Oui, Virginie, que vas-tu dire à Editech, cette conférence sur le livre numérique organisée par l’AIE, (Associazione Italiana Editori) ? Que vas-tu dire à cette table ronde qui porte sur la « vision qu’ont les Européens des grands acteurs mondiaux » ?
Je vais commencer par citer la déclaration de l’un de ces acteurs mondiaux, celui qui aujourd’hui domine le marché du livre numérique aux États-Unis et au Royaume-Uni, qui vient d’arriver en Allemagne, et dont l’ouverture dans d’autres pays européens va suivre rapidement. Sur le site d’Amazon, on peut lire : « Notre vision pour le Kindle, c’est que tout livre imprimé quel qu’il soit, dans n’importe quelle langue, puisse être accessible en 60 secondes de n’importe quel point du globe. »
Naturellement, un éditeur a un point de vue un peu différent. S’il se réjouit que tous les livres gagnent en accessibilité, ce qu’il veut surtout, c’est que les livres qu’il publie trouvent leurs lecteurs. Et la perspective d’un revendeur mondial, proposant une offre exhaustive, présentée de la même manière en tous les points du globe ne répond pas nécessairement à toutes ses attentes.
L’accessibilité, c’est bien. La largeur de l’offre, c’est indispensable. Et les acteurs globaux, qu’il s’agisse d’Amazon, de Google, ou d’Apple, sont d’énormes carrefours d’audience. Mais qu’adviendra-t-il de moi, premier roman d’un inconnu, une fois que ma version numérique sera stockée sur l’un de leurs serveurs, parmi des centaines de milliers d’autres fichiers ? Quelle chance aurai-je que quelqu’un me trouve sans me chercher, me rencontre en déambulant dans les rayons ? Et si en plus j’ai le culot d’être un peu étrange, et si je sors des sentiers battus, et si pour me lire il faut être curieux, et si mon pitch n’est pas percutant ? Je risque de rester longtemps tapi bien au chaud dans mon datacenter, sans que jamais personne ne daigne me télécharger.

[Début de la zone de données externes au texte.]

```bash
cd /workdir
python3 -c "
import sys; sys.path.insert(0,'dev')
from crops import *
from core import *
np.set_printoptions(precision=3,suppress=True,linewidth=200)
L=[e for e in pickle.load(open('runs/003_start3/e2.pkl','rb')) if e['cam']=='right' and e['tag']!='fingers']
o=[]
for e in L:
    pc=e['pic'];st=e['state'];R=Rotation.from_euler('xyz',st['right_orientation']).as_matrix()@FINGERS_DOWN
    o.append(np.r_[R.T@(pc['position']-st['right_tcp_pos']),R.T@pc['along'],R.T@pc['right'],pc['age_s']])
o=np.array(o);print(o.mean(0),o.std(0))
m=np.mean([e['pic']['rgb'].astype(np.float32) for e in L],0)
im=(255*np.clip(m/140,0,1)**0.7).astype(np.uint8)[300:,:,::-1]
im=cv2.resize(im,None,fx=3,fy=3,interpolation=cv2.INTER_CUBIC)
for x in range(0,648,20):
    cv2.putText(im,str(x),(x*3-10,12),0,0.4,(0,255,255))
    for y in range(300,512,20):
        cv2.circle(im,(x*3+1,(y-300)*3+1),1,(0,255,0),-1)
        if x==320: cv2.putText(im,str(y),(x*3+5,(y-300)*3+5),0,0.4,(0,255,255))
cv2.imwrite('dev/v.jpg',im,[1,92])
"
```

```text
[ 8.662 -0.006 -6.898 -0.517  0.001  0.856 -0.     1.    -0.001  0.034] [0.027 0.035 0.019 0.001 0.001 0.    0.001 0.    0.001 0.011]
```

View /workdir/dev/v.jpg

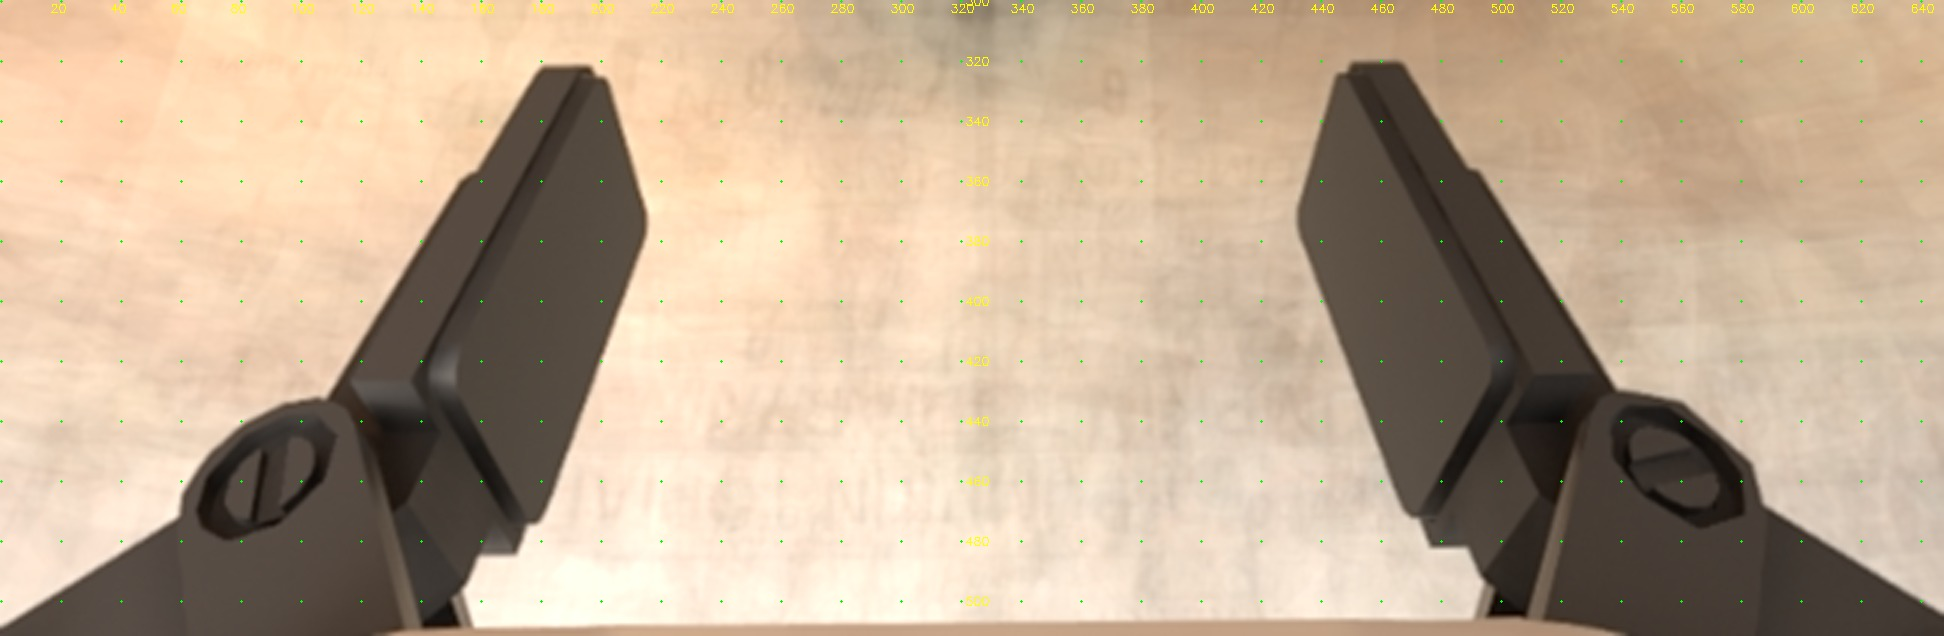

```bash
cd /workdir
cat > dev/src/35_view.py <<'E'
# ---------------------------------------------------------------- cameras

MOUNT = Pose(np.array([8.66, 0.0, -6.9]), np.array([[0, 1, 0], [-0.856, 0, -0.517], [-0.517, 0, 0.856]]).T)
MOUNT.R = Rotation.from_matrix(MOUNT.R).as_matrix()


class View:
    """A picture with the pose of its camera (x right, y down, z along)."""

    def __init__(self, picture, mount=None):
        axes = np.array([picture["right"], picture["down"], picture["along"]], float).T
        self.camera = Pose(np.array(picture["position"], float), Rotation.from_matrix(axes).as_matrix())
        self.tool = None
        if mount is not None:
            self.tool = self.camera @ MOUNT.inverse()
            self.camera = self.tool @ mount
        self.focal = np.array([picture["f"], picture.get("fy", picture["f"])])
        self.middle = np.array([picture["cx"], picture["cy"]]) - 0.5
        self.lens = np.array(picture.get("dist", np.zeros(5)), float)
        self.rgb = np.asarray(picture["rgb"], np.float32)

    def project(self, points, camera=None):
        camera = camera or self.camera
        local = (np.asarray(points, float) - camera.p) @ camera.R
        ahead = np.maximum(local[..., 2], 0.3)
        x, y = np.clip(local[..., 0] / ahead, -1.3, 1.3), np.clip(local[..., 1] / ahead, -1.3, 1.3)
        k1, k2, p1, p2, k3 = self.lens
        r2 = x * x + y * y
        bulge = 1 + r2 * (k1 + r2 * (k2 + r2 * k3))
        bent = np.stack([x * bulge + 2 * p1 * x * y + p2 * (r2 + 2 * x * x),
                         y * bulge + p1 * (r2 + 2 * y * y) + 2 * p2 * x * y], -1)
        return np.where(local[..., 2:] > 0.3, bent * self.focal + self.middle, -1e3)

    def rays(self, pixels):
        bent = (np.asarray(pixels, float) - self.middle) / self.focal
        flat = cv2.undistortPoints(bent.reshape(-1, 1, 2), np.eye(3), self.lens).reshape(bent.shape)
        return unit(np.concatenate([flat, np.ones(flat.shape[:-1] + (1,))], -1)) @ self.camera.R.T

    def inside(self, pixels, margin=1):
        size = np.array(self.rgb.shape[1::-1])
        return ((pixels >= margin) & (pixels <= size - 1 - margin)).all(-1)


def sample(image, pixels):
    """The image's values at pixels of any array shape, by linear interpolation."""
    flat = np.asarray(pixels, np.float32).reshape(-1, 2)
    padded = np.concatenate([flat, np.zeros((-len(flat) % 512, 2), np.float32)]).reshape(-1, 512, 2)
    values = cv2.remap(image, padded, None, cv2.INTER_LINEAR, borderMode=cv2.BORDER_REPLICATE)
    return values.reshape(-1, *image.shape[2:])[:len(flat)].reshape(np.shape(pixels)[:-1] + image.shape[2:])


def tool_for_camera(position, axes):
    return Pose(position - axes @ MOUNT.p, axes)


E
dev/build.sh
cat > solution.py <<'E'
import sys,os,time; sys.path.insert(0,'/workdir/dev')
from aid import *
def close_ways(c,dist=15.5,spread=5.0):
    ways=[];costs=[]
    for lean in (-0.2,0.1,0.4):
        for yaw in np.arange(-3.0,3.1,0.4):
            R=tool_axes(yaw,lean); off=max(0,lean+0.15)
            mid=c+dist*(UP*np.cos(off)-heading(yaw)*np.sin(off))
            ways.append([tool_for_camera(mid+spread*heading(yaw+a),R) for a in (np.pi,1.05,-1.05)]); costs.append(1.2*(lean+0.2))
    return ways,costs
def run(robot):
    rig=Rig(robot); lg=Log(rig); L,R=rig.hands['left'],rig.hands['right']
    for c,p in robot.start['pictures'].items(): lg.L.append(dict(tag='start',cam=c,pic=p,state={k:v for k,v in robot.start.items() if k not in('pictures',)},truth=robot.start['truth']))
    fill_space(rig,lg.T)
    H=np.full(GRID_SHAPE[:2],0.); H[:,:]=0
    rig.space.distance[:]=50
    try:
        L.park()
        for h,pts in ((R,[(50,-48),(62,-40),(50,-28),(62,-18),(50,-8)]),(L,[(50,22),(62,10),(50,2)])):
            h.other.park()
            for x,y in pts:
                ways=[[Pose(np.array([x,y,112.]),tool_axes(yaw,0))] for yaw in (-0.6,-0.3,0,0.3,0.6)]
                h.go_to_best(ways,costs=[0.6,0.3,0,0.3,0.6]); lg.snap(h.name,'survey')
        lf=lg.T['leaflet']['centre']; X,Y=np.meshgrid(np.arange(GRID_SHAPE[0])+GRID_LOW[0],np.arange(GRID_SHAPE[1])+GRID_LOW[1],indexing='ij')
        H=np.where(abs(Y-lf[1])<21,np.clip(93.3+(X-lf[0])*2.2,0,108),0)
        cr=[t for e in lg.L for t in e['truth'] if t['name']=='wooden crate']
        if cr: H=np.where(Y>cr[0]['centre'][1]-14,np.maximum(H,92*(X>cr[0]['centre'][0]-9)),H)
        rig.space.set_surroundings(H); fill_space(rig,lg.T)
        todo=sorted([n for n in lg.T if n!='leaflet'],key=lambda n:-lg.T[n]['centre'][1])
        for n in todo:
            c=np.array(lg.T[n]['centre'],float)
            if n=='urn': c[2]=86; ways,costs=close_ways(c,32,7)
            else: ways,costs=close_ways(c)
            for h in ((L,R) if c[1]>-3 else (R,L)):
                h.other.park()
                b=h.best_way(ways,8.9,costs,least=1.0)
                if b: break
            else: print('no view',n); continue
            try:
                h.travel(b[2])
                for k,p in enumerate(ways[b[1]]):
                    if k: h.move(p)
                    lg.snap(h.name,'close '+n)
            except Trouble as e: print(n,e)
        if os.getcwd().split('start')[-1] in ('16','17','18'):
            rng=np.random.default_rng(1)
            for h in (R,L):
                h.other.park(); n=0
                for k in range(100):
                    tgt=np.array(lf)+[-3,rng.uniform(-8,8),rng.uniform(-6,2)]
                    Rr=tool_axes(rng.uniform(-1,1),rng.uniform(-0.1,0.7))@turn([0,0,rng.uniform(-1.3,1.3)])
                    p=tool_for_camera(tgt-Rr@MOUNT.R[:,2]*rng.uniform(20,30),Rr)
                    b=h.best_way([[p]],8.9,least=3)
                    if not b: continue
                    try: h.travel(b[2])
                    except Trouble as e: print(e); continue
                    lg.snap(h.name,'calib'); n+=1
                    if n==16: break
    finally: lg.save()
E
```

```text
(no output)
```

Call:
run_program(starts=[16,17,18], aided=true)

Aux livres, il faut des passeurs. Il faut des parents qui prennent le temps de lire des albums à leurs enfants, des instits qui rendent magique l’heure de l’histoire, des profs qui bouleversent leur classe à grands coups de littérature, des bibliothécaires qui guident, conseillent, encouragent, écoutent, des amis qui prennent le risque de vous prêter ce livre que vous oublierez de leur rendre. Il faut des critiques et de l’espace pour qu’ils écrivent, des émissions de radio et de télévision pour que nous touche, un soir, la voix ou le visage d’un auteur. Aux livres, il faut des libraires qui vous mettent entre les mains ce titre que vous devez, surtout vous, lire absolument.
Il faut aussi des inconnus qui parsèmeront le web de critiques, de commentaires, de conversations. Des auteurs qui osent l’écriture web, des passionnés qui saturent ma timeline de liens vers un texte inattendu, un poème bien aiguisé, le trailer vidéo d’un bon polar. Il faut des amis-sur-Facebook qui ne sont pas tous mes amis, mais annoncent cette lecture en librairie, la sortie de cette revue, le titre de ce livre qui les a tenus éveillés si tard. Il faut des libraires en ligne qui jonglent avec les nuages de tags, les flux RSS, la géo-localisation, des libraires qui ne laissent pas dormir tranquillement les livres sur les serveurs, qui inventent chaque jour de nouveaux moyens de mettre en avant les titres, choisissent des thématiques, concoctent des dossiers, imaginent des événements.
Bien sûr les plateformes globales nous proposeront la magie de leurs algorithmes, la puissance de leur moteur de recherche, la vitesse de leur affichage, la recommandation fonction de l’observation attentive de notre comportement en ligne. Elles nous diront sans trop se tromper ce que nous avons toutes les chances d’apprécier. Mais sauront-elles nous propulser, lecteurs, hors de nos zones de confort, là où l’aventure commence ? Sauront-elles propulser les auteurs qui font bouger les lignes ?
Le pari de bien des éditeurs européens, qui se sont efforcés de développer des infrastructures locales pour la distribution numérique, c’est de rendre possible à tous les libraires qui le souhaitent l’accès à la vente de livres numériques. Permettre à d’autres acteurs que les plus gros de développer leur activité en ligne. Combiner la dimension globale qui autorise l’ubiquité et l’immédiateté, avec la présence locale qui permet l’ancrage, dans les territoires, les villes, partout où vivent des lecteurs.
Bien sûr, je ne dirai sûrement pas ça à Editech. Je ne dis jamais exactement ce que j’ai prévu dans une conférence. Mais vous, au moins, vous saurez.